К вечеру третьего дня, когда они уже почти отчаялись найти выход, Давыдов вдруг остановился.
«Смотрите, Орлов! – он указал на едва заметную тропинку, уходящую в сторону от основного болота. – Это старая технологическая дорога. Она должна вывести нас к заброшенной железнодорожной ветке. А оттуда – уже рукой подать до более-менее цивилизованных мест.»
И действительно, через пару часов пути по этой заросшей и едва проходимой дороге они вышли к останкам железнодорожного полотна.

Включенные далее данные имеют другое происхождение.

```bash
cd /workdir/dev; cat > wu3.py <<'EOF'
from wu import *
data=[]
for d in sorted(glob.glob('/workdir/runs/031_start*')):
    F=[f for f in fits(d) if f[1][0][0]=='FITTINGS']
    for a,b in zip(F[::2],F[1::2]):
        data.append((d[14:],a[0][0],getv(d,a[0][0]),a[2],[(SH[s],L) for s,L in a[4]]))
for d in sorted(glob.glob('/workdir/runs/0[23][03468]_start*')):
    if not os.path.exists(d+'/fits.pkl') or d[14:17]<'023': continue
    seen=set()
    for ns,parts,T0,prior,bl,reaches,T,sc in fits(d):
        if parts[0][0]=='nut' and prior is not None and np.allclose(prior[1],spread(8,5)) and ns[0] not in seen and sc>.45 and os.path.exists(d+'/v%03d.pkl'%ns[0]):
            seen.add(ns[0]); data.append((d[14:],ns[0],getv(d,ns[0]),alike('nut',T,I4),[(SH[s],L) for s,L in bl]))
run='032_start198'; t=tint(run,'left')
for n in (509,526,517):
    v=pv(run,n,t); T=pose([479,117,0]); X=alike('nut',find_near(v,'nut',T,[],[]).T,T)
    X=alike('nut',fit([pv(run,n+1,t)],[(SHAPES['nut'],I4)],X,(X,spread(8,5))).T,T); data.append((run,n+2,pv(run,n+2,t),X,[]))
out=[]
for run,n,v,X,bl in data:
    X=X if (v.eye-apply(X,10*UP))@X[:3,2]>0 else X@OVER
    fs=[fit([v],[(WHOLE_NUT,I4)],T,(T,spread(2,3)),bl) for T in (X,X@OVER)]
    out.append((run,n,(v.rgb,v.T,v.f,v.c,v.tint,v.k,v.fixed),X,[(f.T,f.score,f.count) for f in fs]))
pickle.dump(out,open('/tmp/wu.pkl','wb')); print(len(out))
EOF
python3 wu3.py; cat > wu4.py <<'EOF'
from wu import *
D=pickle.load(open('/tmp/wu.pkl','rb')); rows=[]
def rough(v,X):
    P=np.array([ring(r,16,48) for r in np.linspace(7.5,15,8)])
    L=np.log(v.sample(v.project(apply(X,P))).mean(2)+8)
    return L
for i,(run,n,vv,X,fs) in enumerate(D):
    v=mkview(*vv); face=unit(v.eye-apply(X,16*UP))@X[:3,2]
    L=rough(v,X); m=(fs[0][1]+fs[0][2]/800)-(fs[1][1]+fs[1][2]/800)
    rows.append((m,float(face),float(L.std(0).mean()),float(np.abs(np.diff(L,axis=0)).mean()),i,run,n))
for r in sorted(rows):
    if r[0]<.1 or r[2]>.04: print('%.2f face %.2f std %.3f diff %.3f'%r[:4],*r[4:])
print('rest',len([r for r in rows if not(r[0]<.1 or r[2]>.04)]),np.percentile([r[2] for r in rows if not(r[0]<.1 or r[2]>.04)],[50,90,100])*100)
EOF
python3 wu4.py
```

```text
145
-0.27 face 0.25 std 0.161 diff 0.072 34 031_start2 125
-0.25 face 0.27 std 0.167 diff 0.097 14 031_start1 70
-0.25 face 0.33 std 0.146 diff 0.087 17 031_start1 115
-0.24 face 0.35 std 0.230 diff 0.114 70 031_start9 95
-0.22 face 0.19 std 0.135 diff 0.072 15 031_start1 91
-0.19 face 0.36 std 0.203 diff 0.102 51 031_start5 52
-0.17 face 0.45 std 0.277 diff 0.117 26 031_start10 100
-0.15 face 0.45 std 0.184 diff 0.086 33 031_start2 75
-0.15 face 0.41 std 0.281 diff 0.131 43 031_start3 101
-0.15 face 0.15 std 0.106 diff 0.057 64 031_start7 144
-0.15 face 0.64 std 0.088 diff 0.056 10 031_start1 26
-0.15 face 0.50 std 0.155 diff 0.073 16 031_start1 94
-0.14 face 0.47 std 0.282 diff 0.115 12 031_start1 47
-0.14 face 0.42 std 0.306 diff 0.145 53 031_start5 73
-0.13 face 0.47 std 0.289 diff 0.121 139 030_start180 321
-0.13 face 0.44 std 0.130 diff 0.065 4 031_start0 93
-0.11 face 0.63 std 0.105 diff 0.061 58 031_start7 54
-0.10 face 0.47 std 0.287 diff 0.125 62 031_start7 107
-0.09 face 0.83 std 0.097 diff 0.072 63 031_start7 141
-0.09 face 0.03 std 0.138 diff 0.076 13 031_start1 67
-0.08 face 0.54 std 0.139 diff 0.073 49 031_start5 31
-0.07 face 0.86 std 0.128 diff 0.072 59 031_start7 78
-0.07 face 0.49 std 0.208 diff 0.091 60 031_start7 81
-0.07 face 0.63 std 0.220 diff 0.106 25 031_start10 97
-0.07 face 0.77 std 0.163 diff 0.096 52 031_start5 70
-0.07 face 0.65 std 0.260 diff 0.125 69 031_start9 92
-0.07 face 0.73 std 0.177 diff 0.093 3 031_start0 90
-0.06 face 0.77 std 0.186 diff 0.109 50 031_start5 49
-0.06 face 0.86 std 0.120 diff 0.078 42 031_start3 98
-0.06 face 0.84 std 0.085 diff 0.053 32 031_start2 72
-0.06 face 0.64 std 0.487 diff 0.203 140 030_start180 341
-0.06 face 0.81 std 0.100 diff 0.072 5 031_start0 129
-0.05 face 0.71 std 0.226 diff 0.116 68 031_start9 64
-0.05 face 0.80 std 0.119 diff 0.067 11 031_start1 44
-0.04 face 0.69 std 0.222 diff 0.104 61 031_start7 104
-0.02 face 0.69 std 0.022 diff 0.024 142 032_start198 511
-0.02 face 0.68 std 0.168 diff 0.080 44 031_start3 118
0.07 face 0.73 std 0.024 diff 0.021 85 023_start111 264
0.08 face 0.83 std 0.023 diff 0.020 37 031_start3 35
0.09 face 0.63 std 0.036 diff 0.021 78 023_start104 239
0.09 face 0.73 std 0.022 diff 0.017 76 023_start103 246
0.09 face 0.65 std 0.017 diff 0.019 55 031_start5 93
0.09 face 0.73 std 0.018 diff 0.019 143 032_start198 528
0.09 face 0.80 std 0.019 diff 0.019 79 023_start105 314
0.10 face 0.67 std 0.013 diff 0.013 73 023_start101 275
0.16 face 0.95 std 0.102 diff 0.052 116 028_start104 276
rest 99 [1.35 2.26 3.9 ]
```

Рельсы давно проржавели и местами отсутствовали, но сама насыпь сохранилась и представляла собой довольно удобный путь для передвижения.
«Кажется, мы это сделали, профессор, – Седой с облегчением огляделся по сторонам. – Кажется, мы действительно оторвались.»
След был заметен. По крайней мере, на какое-то время. Но оба они понимали, что это лишь временная передышка. Война еще не была окончена. И Анклав, и лично полковник Воронцов, не простят им этого дерзкого побега. Охота могла возобновиться в любой момент.
Глава 52
Глава 52: На Подступах к Дому
Дни слились в один бесконечный, изматывающий кошмар. После того, как им удалось оторваться от основной погони Анклава, затерявшись в ядовитых болотах и руинах старого химкомбината, Седой и Давыдов медленно, но упорно продвигались на юг. Они шли по ночам, прячась днем в самых глухих и заброшенных уголках мертвого города. Еда, захваченная у убитых анклавовцев, давно кончилась. Воду приходилось пить из радиоактивных луж, предварительно кое-как отфильтровав ее через кусок грязной тряпки и обеззаразив последними таблетками пантоцида, которые Седой нашел в одной из аптечек. Каждая ночь была борьбой со сном, холодом и подступающим отчаянием.
Давыдов совсем ослаб. Он уже почти не мог идти самостоятельно, и Седому приходилось буквально тащить его на себе, делая частые привалы. Старый гуль то впадал в забытье, то начинал бредить, вспоминая свою довоенную жизнь, коллег-ученых, какие-то непонятные формулы и чертежи. Седой слушал его молча, стиснув зубы, и упрямо шел вперед. Он не мог позволить себе сломаться. Не сейчас, когда они были уже так близко. И не после того, как Рыжий…
Он гнал от себя мысли о Рыжем, но они то и дело возвращались, обжигая душу холодной горечью. Образ мальчишки, его наивная улыбка, его отчаянный, самоубийственный крик – все это стояло у него перед глазами, не давая покоя ни днем, ни ночью. Он должен был довести это дело до конца. Ради Рыжего. Ради «Маяковской».